Come ogni anno, il 29 luglio, festa di Santa Marta, la Custodia si reca in pellegrinaggio al Santuario di Betania. Al-Azariyeh, che in arabo significa “il luogo di Lazzaro” è la località dov’è situata la tomba di colui che fu risuscitato da Gesù e dove sorge un Convento francescano.

All’alba, alcune religiose sono arrivate per assistere alla messa, nella tomba.
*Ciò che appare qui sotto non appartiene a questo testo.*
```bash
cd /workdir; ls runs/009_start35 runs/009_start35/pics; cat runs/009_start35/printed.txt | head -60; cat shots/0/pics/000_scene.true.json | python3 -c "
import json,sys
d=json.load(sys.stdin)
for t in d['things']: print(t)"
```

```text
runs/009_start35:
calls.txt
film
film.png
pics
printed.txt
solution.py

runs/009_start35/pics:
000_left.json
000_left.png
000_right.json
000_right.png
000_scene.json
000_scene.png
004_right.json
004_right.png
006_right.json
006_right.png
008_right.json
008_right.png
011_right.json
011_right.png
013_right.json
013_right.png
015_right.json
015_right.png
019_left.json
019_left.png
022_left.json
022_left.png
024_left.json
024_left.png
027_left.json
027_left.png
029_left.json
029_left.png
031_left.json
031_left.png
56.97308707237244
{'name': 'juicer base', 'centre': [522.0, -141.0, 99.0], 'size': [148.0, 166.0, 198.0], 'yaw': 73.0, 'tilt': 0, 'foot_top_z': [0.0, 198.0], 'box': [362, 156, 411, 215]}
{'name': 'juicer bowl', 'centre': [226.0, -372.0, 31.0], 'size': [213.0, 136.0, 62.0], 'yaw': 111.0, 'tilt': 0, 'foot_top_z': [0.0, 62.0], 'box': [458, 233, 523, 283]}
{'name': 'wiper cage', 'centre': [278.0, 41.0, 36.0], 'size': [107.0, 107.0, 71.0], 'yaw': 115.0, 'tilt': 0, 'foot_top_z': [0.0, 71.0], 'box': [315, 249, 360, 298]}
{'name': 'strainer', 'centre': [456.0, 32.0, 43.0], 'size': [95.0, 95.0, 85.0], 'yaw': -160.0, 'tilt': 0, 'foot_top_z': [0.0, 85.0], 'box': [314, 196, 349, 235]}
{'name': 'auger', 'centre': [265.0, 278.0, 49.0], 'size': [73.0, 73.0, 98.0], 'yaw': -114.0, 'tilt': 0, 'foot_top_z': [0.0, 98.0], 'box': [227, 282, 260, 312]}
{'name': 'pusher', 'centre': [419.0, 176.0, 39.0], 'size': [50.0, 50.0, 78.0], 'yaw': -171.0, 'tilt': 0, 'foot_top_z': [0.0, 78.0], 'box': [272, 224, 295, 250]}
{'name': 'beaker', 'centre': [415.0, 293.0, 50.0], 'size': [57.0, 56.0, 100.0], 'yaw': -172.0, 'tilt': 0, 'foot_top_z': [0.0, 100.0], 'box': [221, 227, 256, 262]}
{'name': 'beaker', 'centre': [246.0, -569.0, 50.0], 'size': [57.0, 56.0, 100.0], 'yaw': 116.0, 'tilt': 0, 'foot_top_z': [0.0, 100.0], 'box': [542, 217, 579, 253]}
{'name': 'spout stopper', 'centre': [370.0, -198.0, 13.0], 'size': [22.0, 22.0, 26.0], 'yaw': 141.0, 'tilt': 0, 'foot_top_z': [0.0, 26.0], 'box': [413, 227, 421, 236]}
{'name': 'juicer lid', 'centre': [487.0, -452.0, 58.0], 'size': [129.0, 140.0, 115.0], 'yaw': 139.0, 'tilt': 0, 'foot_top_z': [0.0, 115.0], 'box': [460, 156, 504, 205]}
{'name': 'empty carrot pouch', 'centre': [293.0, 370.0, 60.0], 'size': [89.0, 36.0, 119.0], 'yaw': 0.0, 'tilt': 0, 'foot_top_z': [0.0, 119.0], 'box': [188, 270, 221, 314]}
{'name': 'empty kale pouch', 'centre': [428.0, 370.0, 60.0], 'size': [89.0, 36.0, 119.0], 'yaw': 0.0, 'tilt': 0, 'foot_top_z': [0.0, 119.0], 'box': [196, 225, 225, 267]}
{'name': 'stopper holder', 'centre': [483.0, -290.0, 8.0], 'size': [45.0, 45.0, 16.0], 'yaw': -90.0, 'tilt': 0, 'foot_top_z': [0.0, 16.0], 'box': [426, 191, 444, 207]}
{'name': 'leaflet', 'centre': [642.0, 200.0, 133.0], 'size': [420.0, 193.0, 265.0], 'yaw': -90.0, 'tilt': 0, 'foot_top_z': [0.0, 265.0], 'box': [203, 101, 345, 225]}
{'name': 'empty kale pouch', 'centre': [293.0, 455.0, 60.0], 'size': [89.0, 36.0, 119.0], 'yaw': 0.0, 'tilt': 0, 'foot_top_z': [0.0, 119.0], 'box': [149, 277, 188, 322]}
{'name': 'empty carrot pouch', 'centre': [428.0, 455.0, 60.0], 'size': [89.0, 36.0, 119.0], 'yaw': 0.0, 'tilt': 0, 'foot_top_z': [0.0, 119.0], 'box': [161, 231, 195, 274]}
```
Più tardi, una seconda messa è stata celebrata da Fra Stéphane Milovitch, Guardiano di San Salvatore, nella chiesa del convento per i parrocchiani e i pellegrini.
« In questa casa dell’amicizia, dove Cristo si recava per visitare chi amava, festeggiamo Lazzaro, Marta e Maria che ci ricordano l’amicizia che dobbiamo avere con Gesù, particolarmente noi religiosi in quest’anno della vita consacrata », ha sottolineato il francescano.
Il guardiano del Convento, Fra Michael Sarquah, ha aggiunto: « Santa Marta ci ricorda l’importanza della Parola di Dio. Non dobbiamo solo fare, ma anche contemplare ».

Nel Convento abitano tre frati che gestiscono il Santuario e accolgono i parrocchiani.
« A Betania, vivono circa cinquanta famiglie cristiane che dipendono dalla Parrocchia di Gerusalemme – spiega Fra Michael Sarquah – , ma accogliamo anche i pellegrini, soprattutto in primavera e in autunno, dato che in estate arrivano in meno ».

Fedeli all’ospitalità di Marta e Maria, i frati hanno offerto ai convenuti un’abbondante colazione consumata amichevolmente insieme.
La pellegrinazione è proseguita con una sosta davanti alla tomba di Lazzaro, più – come tradizione vuole –altre due soste sul Monte degli Olivi: all’Ascensione e al Pater Noster.